The Australian government, and the political class remains in denial about these developments. The decline in Chinese coal demand is seen as a temporary aberration, with demand expected to keep growing well into the 2020s. And even when Chinese coal use finally turns down, the expectation is that India will take its place.

The logic of the IMF analysis says otherwise.  The unpriced costs of burning coal are just as high in Delhi as they are in Beijing, and the development of an urban middle class ensures that they will be taken into account. India is already taxing coal to promote the development of renewables.

The IMF analysis suggests that this is the right policy, but needs to be taken even further.  For the moment, the capacity to expand renewables is too limited to meet India’s growing demand for electricity, so coal use may continue to increase for some time. But the global experience of the boom in solar and wind power has shown that no constraint remains binding for long.
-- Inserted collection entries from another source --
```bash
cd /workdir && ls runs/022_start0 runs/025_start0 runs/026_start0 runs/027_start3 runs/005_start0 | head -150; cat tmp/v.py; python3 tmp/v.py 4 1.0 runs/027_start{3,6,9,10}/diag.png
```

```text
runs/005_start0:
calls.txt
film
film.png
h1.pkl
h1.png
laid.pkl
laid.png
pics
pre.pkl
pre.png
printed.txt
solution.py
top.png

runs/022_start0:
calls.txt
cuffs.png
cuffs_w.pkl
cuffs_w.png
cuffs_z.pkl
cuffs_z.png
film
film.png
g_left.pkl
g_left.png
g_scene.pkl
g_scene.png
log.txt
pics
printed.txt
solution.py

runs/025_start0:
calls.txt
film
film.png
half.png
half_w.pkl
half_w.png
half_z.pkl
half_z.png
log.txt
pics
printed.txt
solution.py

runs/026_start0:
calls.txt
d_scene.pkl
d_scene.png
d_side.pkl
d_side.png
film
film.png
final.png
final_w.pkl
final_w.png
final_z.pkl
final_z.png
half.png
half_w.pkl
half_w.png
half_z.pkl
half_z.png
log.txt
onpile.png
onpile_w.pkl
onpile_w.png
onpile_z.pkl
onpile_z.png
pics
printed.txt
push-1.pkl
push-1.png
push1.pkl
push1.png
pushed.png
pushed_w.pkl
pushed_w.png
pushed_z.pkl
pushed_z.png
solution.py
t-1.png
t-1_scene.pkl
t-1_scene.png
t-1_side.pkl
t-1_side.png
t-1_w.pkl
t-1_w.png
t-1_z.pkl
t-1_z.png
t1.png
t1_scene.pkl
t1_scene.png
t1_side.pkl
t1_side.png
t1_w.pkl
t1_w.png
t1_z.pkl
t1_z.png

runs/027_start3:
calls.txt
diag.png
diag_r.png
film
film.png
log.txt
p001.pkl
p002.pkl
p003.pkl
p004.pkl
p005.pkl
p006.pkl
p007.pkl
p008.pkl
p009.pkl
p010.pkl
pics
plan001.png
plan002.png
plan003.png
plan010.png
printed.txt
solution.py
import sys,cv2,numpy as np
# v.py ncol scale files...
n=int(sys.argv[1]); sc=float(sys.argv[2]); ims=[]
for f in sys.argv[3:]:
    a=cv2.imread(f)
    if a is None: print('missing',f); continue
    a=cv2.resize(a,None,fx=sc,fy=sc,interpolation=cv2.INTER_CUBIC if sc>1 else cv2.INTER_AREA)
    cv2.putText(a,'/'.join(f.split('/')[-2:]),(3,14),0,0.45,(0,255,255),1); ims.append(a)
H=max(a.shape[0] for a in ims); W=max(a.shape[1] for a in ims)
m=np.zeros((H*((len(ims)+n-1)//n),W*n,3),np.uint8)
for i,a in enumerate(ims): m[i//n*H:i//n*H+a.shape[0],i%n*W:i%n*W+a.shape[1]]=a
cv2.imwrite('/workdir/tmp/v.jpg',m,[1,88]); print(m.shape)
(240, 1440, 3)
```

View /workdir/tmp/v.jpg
In a few years, India’s aspirations to become a “renewables superpower” are likely to be realised.

What does this mean for Australia? Almost certainly, the coal boom that is now fading will never be repeated. For the future, it is our nearly unlimited capacity to generate wind and especially solar power that is likely to be our biggest energy asset.

23 thoughts on “The end of coal

  1. If only this were true of Australia. This recent ABC piece opines that repeal of carbon tax is responsible for our increased coal burning
    http://www.abc.net.au/am/content/2015/s4229505.htm
    That’s despite a manufacturing slowdown and the closure of small plants like Anglesea. I think other key factors are reduced hydro post La Nina and fears of gas price escalation when Gladstone LNG export gets into full swing.

    World wide the International Energy Agency says coal will be the main source of electricity to 2040. By then or earlier most of our big coal fired baseload stations will need to be replaced, notably in the NSW Hunter Valley and Vic Latrobe Valley.

  2. If you have money in a super fund, write to the directors and insist that they divest from coal and tar sands businesses, and from banks that loan money to these sorts of projects. Perhaps the directors will respond or perhaps not; in any case, they will have noted the concern and have it in their minds. As more news stories report on the active divestment movement and its increasing momentum, directors of super funds will need to consider their portfolios eventually, and shift away from areas supporting fossil fuel development.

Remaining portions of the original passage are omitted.